今企業に求められているのは選手よりもマネージャー
――本書のタイトル『文化系のための野球入門「野球部はクソ」を解剖する』のインパクトがすごかったです(笑)。
中野慧(以下同) 以前、マツコ・デラックスさんがテレビで「野球部は十中八九クソ野郎」と発言して、SNSで話題になったことがありました。
ネットではどうしても極端な反応が出やすく、日本で「野球」という文化や、「野球部」という属性が、「性別=男」や「民族=日本人」と似たような、社会的に権力を持ち、それ以外の人たちを抑圧するマジョリティである、という認識を持つ人たちが少なくないからでしょう。しかし、現実はもう少し複雑です。
――2023年夏の甲子園では「エンジョイ・ベースボール」というスローガンを掲げた慶應義塾高校野球部が優勝した時もSNSで様々な反応が出ました。
草創期の日本野球はもともとエリートを育成する「帝国大学」で学ぶための準備教育を施す第一高等学校にいた学生たちが中心となって発展したサブカルチャーでした。
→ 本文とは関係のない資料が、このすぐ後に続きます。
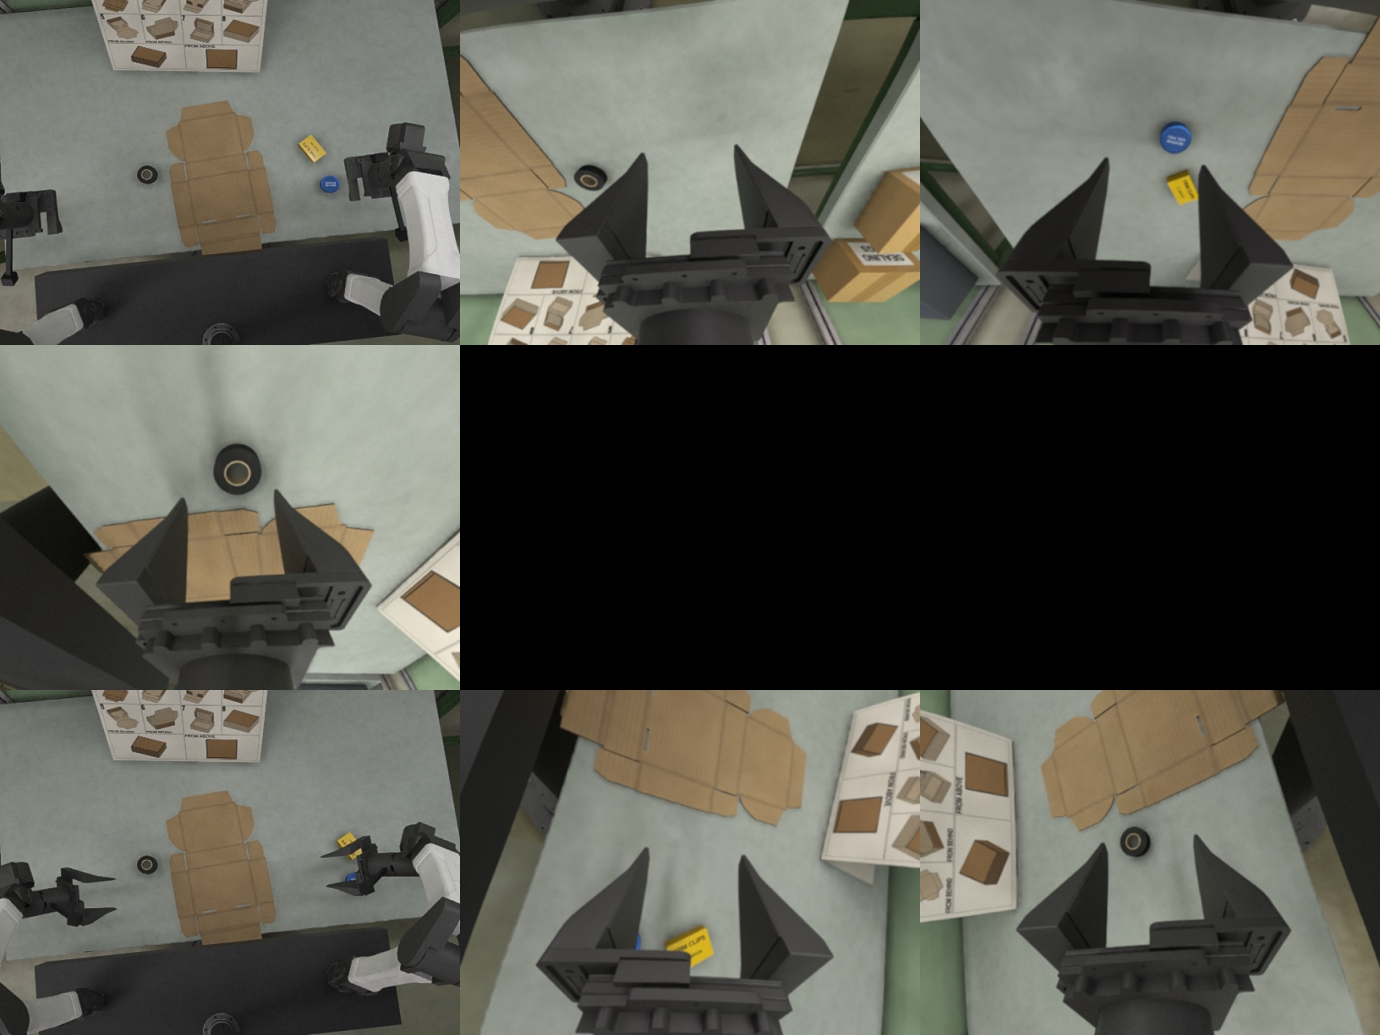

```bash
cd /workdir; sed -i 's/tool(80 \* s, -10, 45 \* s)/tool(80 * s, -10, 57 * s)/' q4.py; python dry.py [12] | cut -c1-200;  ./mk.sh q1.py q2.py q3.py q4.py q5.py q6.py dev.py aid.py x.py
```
一般的に「高校野球=日本軍っぽい」とイメージされますが、いわゆる軍隊的な「体育会系」文化は戦前はそれほど濃くなく、戦後に大きく拡大したものなんです。
日本において少年の夢というと戦前は軍人、戦後は野球選手へと変化していくのですが、日本のメインカルチャーだった武道は敗戦を機にGHQに禁止され、逆にサブカルチャーだった野球が推奨されていくことで、その立ち位置が入れ替わっていったことも関係しています。
――高度成長期など日本の経済発展の際には、体育会系の学生・生徒たちは身体も鍛えていて健康であり、上下関係もしっかりしているということから、企業はスポーツ経験者を優先的に採用していきました。しかし、現在では求められる人材も変わっています。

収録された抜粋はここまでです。